Okay, so not dead then. Not if Owen was messaging him back.
It also explained why Jack wasn't here now. He wanted Jack to be here, even if he was furious with Ianto for so stupidly putting himself in harm's way. He needed someone to validate why he felt the way he did, suddenly scared at how close he'd come to death. Just carrying on as if nothing had happened felt wrong. His life needed to mean something to someone. He didn't have very many someone's, but he thought he had Jack, at least a little bit.
But right now Jack was too caught up in hso own little world of jealousy, having to fight for Gwen's affections, and losing that battle so it seemed. He didn't dislike Rhys from what Ianto could tell, but neither did he have any love for the man who drew Gwen's eyes and heart away from him. Jack liked being the centre of attention and no more so than the attentions of Gwen.
Ianto wasn't jealous of Gwen exactly; he just knew that there was something about her that Jack found fascinating and illusive, like they were kindred spirits of a kind. He supposed they were; both stubborn and tenacious and one hundred percent addicted to the job. Ianto considered himself in a similar position but Jack wasn't drawn to him in the same way as he was with Gwen. Their attraction was physical more than it was emotional, or at least that's how Ianto saw it. Jack enjoyed their physical closeness, but he wasn't here right now ton share their experience and process how he felt about having to stand there and watch his sometimes lover with a gun pointed at him by a man prepared to kill, and then to hear that awful click as the pin fired, even if it was only on an empty chamber.

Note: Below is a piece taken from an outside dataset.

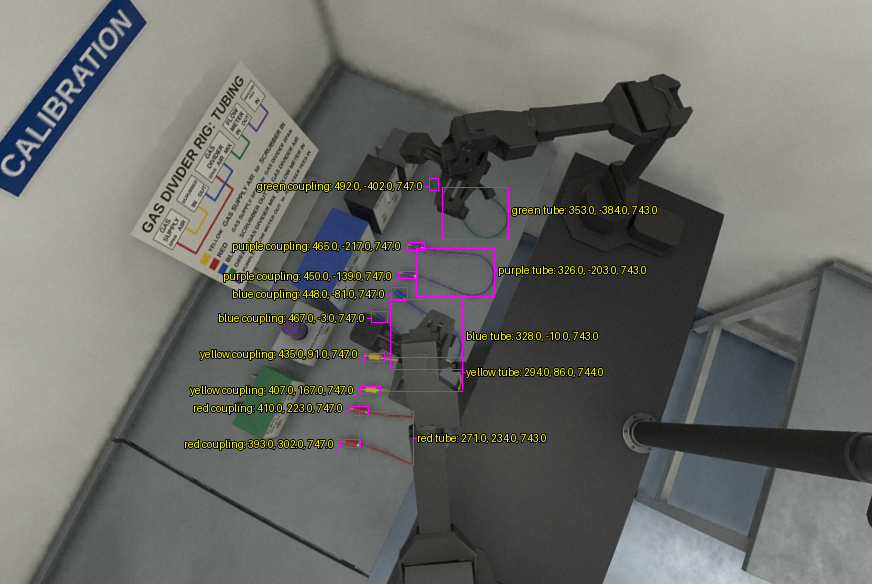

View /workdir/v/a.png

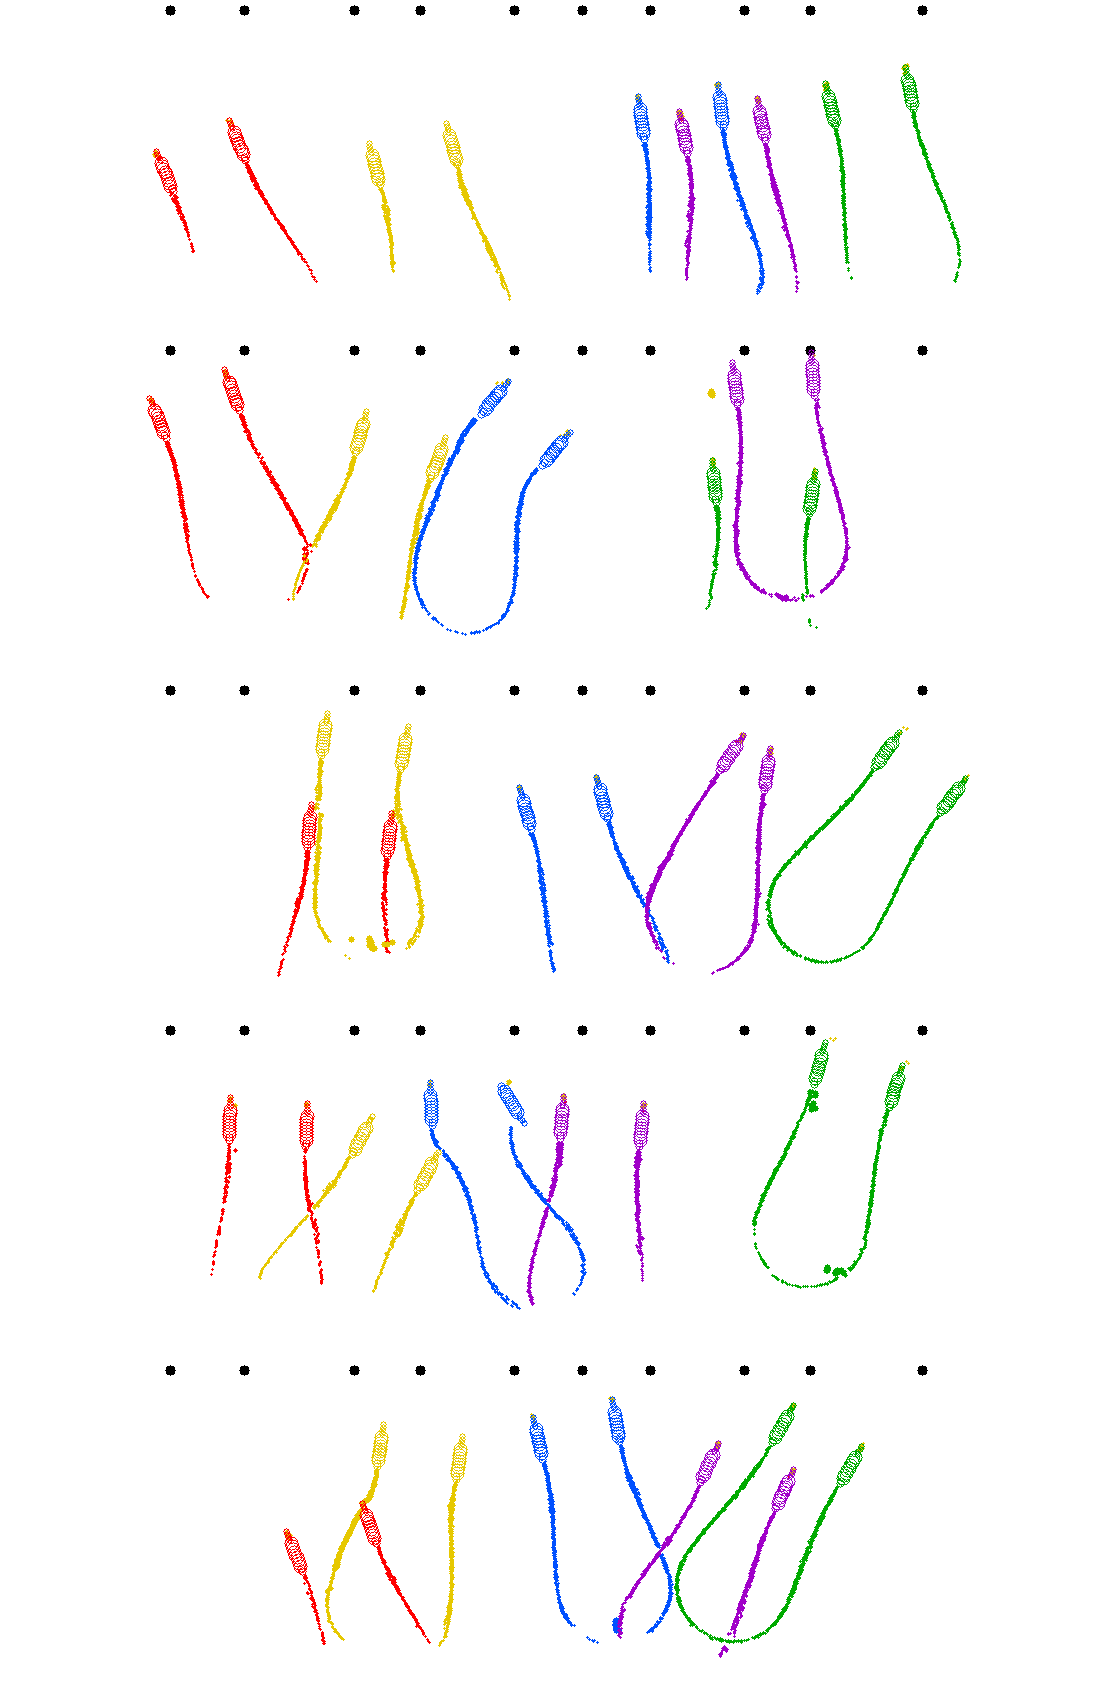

He shivered again, wrapping his arms around his body. Gwen wouldn't let Rhys out of her sight for having been in danger, but Jack wasn't like that. Ianto had nearly died today and nobody - not even Jack - had seemed to notice, let alone realise, that Ianto was far from okay about it. He flicked off his computer screen, and then the desk lamp, plunging him into darkness as the first sob escaped him.